Et c'est peut-être grâce à ces divinités-là que je dois d'être le premier Arabe élu à la tête de la Chambre de Commerce Internationale dont j'ai assumé la présidence jusqu'à la fin de l'année 2000, faisant ainsi passer cette vénérable Institution d'.un millénaire à l'autre.
Aujourd'hui, avec mon frère Adel, nous sommes les associés majoritaires de la Fransabank sal, l’une des premières banques au Liban, dont je suis également le Président Directeur Général.
Je suis aussi le fondateur et le co-propriétaire de la Maison A.A.Kassar sal qui a son siège social à Beyrouth, à Hong Kong, à Budapest et à la Havane, ses activités couvrant une très vaste gamme de produits.
Aujourd'hui, à la tête du Conseil des organismes économiques libanais, je suis fier de représenter le secteur privé, locomotive de notre économie et du dynamisme du pays.
Président de l'Union générale des Chambres arabes, je m'emploie à pousser les économies arabes dans deux directions : plus de complémentarité entre elles, plus d'ouverture et surtout la mise en place d'institutions encourageant les initiatives et les projets de jeunes entrepreneurs.
Mes jeunes amis,
Ma présence parmi vous signifie beaucoup pour moi.

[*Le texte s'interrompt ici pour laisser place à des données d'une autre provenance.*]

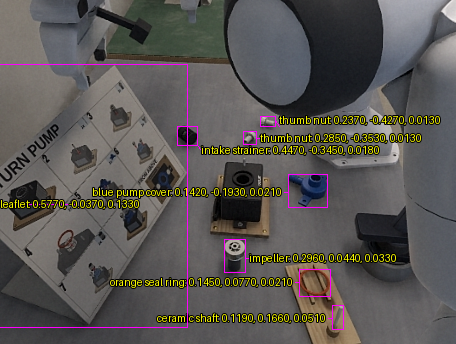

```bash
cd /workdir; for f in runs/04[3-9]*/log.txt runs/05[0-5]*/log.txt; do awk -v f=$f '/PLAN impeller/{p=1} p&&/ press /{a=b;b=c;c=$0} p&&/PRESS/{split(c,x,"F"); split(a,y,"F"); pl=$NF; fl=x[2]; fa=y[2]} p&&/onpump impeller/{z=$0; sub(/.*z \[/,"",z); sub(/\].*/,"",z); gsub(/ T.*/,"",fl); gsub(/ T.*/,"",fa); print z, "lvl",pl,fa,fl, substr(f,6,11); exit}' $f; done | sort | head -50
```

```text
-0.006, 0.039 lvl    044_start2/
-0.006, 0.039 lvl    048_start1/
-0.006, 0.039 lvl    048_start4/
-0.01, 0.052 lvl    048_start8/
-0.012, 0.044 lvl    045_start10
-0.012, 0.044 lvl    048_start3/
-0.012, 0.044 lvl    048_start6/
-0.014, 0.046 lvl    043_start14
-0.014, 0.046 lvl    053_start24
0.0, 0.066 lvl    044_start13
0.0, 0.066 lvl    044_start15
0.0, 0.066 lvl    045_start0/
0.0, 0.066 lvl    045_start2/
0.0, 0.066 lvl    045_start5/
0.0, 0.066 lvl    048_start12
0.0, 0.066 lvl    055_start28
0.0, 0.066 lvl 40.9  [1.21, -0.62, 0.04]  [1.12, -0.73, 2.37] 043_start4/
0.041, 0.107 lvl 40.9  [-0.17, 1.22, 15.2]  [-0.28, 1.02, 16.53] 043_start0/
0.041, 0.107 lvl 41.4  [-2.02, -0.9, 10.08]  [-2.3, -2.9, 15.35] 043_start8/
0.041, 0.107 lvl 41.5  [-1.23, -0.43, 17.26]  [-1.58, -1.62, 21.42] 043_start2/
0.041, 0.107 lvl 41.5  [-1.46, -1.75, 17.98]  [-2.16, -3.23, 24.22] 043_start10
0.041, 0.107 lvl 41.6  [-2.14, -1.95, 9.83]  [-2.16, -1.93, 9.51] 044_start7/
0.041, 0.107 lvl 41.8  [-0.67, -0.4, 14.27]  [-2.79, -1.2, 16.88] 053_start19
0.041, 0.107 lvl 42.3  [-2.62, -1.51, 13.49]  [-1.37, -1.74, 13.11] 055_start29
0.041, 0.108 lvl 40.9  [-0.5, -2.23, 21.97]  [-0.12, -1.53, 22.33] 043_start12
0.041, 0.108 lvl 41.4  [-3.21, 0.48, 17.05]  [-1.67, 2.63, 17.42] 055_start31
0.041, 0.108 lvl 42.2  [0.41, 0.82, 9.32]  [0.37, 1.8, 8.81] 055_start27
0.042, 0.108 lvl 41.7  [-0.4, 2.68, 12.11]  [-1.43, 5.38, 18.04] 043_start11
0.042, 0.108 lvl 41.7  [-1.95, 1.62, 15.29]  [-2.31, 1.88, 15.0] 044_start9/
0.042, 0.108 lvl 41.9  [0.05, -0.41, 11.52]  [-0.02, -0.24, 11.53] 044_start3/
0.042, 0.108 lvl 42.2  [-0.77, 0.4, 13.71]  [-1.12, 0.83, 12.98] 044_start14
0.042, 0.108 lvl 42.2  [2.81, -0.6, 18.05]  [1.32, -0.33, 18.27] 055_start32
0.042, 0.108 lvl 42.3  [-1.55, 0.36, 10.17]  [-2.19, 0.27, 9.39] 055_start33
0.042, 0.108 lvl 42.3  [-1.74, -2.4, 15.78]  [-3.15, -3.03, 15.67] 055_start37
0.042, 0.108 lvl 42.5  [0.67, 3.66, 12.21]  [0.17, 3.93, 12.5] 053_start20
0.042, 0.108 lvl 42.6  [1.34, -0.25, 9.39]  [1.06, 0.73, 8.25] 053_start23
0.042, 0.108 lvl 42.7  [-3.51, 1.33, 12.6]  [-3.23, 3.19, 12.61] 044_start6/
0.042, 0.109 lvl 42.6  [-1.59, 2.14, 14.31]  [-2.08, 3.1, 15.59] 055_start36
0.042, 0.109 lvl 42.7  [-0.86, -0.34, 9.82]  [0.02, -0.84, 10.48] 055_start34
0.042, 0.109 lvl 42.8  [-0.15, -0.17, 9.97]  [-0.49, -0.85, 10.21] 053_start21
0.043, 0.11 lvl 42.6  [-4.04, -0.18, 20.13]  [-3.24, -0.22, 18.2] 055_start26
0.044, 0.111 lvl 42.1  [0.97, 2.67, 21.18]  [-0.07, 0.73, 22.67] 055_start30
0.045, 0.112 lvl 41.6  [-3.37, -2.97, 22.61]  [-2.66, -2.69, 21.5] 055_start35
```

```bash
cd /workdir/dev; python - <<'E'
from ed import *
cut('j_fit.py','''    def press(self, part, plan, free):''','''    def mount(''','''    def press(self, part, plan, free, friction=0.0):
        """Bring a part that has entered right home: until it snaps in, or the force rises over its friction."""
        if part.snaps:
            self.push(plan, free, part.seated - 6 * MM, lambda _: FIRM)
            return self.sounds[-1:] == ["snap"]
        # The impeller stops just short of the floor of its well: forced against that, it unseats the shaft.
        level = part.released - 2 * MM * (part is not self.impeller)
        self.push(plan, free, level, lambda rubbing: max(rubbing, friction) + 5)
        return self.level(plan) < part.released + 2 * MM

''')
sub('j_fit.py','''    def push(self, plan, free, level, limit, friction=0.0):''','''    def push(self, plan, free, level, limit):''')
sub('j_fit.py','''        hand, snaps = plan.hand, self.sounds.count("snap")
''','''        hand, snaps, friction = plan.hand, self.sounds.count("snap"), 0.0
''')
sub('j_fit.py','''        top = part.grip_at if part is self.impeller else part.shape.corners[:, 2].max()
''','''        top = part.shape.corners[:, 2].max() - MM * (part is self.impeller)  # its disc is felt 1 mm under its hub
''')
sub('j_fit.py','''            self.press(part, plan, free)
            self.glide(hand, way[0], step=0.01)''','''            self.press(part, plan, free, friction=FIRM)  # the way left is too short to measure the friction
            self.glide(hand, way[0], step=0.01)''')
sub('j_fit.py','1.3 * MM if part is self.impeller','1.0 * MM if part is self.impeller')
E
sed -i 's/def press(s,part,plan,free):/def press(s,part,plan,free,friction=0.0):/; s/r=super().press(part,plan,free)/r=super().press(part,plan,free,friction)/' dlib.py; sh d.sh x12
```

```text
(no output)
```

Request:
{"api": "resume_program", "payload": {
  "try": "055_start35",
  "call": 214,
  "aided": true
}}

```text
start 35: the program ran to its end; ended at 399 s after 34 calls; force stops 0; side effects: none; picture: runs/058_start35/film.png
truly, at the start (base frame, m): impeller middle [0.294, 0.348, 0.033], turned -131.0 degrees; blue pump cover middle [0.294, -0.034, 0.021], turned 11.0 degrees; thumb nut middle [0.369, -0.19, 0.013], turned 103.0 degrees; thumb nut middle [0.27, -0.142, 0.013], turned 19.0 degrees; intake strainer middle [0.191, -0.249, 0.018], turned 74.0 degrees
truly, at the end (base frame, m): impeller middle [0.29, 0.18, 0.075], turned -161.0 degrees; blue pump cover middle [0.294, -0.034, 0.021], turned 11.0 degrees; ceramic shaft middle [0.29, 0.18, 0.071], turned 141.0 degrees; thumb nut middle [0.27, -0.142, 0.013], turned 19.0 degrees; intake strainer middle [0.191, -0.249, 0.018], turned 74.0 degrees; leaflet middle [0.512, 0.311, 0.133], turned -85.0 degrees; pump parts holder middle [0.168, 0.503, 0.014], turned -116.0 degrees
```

Ce que je veux vous transmettre, ce dont vous devez être convaincus c'est que votre avenir est entre vos mains.
Il est ce que vous en faites.
Je peux vous affirmer, sans chauvinisme aucun, que cela vaut, plus pour nous autres Libanais que pour n'importe quel autre peuple au monde. Sur tous les chemins que vous prendrez, n'oubliez jamais votre attachement à notre pays. « Ce petit pays si grand », comme disait Mettemich.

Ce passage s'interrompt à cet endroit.